Hello, Gentoo.

I've just bought myself a Samsung NVMe 960 EVO M.2 SSD.  (Do I get a
prize for the number of inscruitable abbreviations in a row? ;-)  The
idea is, this will form a core part of my new machine, just as soon as
AMD Ryzen motherboards start being reasonably available.

I put it into my current (7½ YO) box to test it out.

Physically installing it was no problem at all - I also bought a PCIe
carrier card with an M.2 slot.  Making Linux see it was also no sweat -
I just added the appropriate settings to the device driver bit of the
kernel's menuconfig (as detailed in the Gentoo NVMe wiki page), rebuilt
and re-installed it and it worked.

I'd had some slight worry about how to actually drive this thing.  The
night before, I'd emerged sys-apps/nvme-cli, and became bewildered by
all the things it appears you need to understands for NVMe drives.  But
my new SSD, /dev/nvme0, already carried a "namespace", /dev/nvme0n1.
Before long, the "namespace" had an MS-DOS partition table and two 20GB
ext-3 partitions, just to try it out.

I copied /usr/portage onto one of these partitions and mounted it at
/usr/portage.  I mounted the other one at /var/tmp.

Some timings:

An emerge -puND @world (when there's nothing to merge) took 38.5s.  With
my mirrored HDDs, this took 45.6s.  (Though usually it takes nearer a
minute.)

An emerge of Firefox took 34m23s, compared with 37m34s with the HDDs.
The lack of the sound of the HDD heads moving was either disconcerting
or a bit of a relief, I'm not sure which.
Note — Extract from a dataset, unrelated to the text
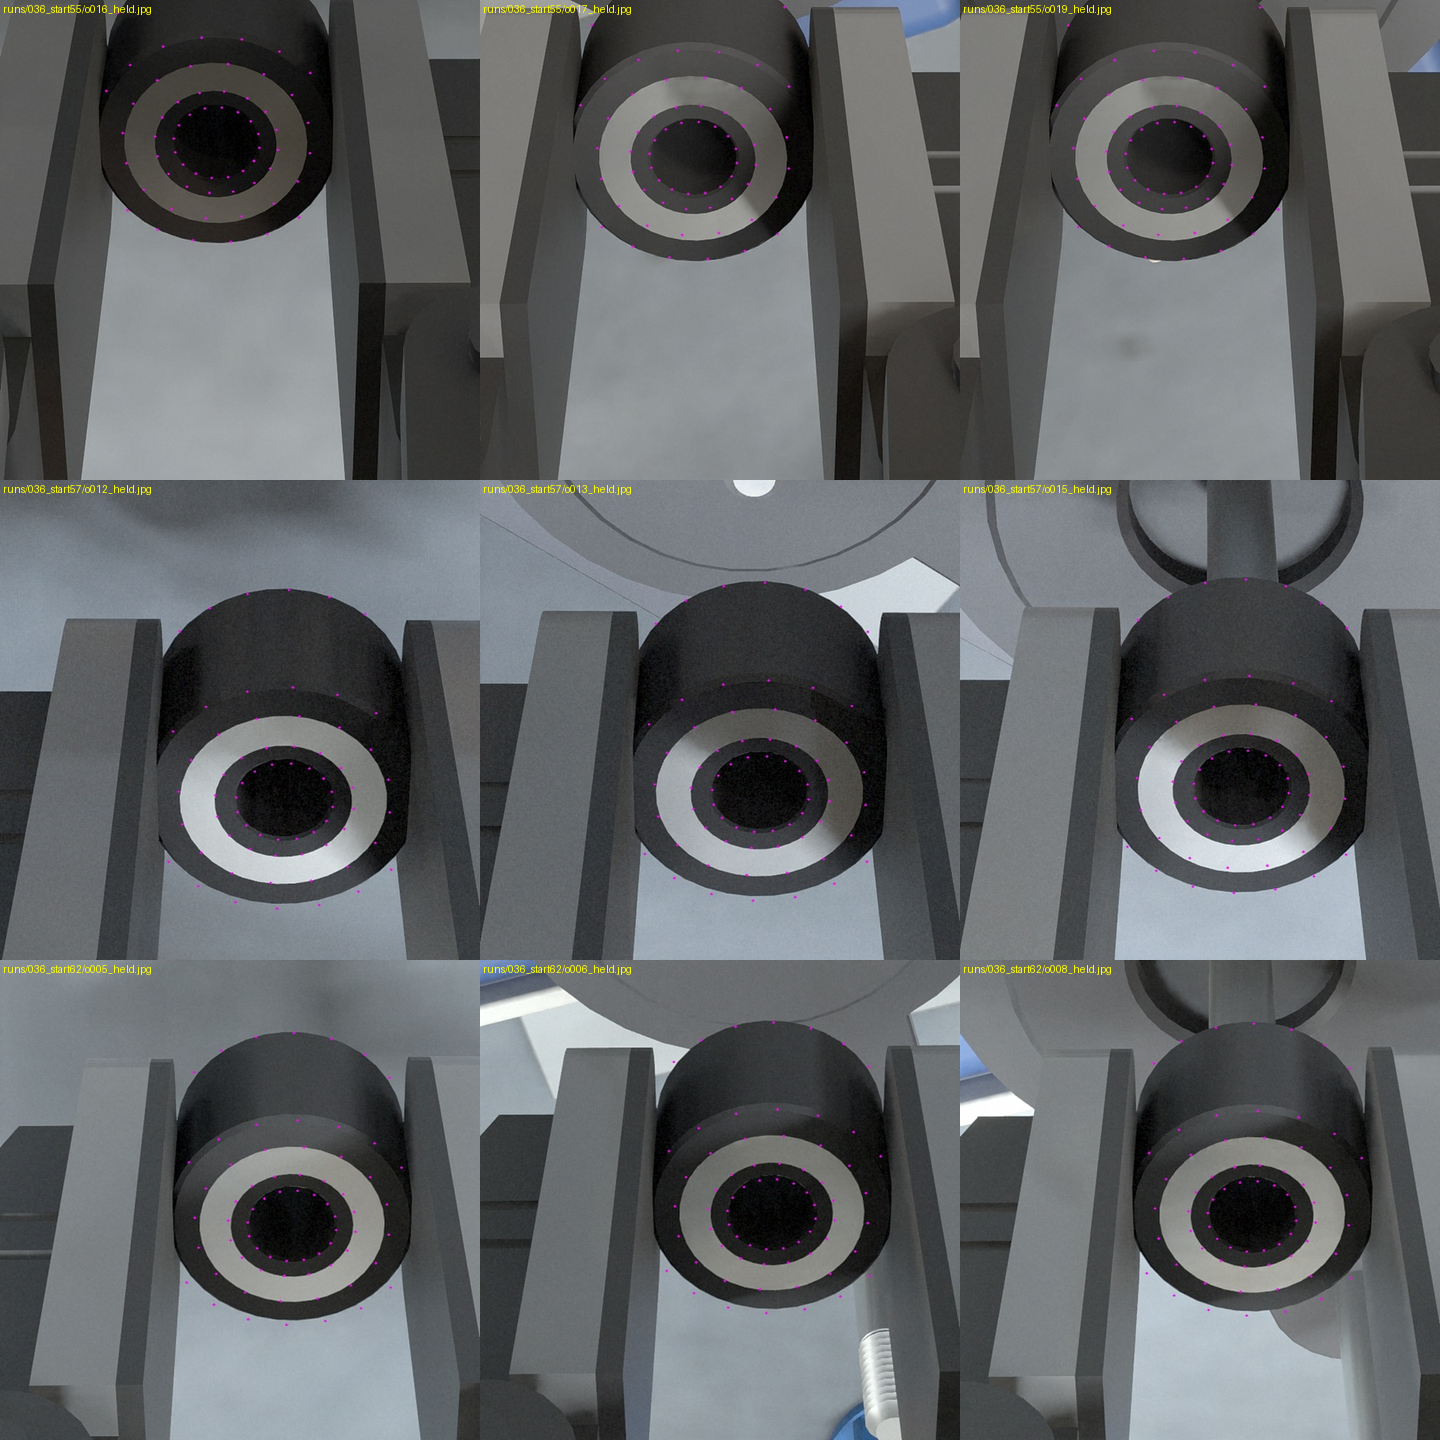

Copying my email spool file (~110,000 entries, ~1.4 GB) from SSD -> SSD
took 6.1s.  From HDD RAID -> HDD RAID it took 30.0s.

#########################################################################

I must confess to feeling somewhat underwhelmed by this new SSD.  I'm
quite some way off of the advertised ~3 GB/s read speed and ~1.5 GB/s
write speed (which admittedly needs PCIe version 3).  Quite likely, I've
not got the drive set up optimally, but I think it's connected to the
rest of the PC via four PCIe version 2 lanes.  (I'll need to work out
how to check this.)

But in a pure file copy, I'm only getting a factor 5 speed increase over
my 7½ year old HDD pair.  Doing portage things, it's shaving only modest
factors off of the timings.

My intention was to have a RAID pair of these NVMe drives in my new box.
Now I'm thinking more along the lines of using this NVMe drive for the
OS, and a RAID pair of (cheaper) SATA SDDs for precious data - the extra
performance that NVMe gives over SATA, although more significant with a
modern speed machine than my 7½ year old one, seems unlikely to justify
the extra cost.

-- 
Alan Mackenzie (Nuremberg, Germany).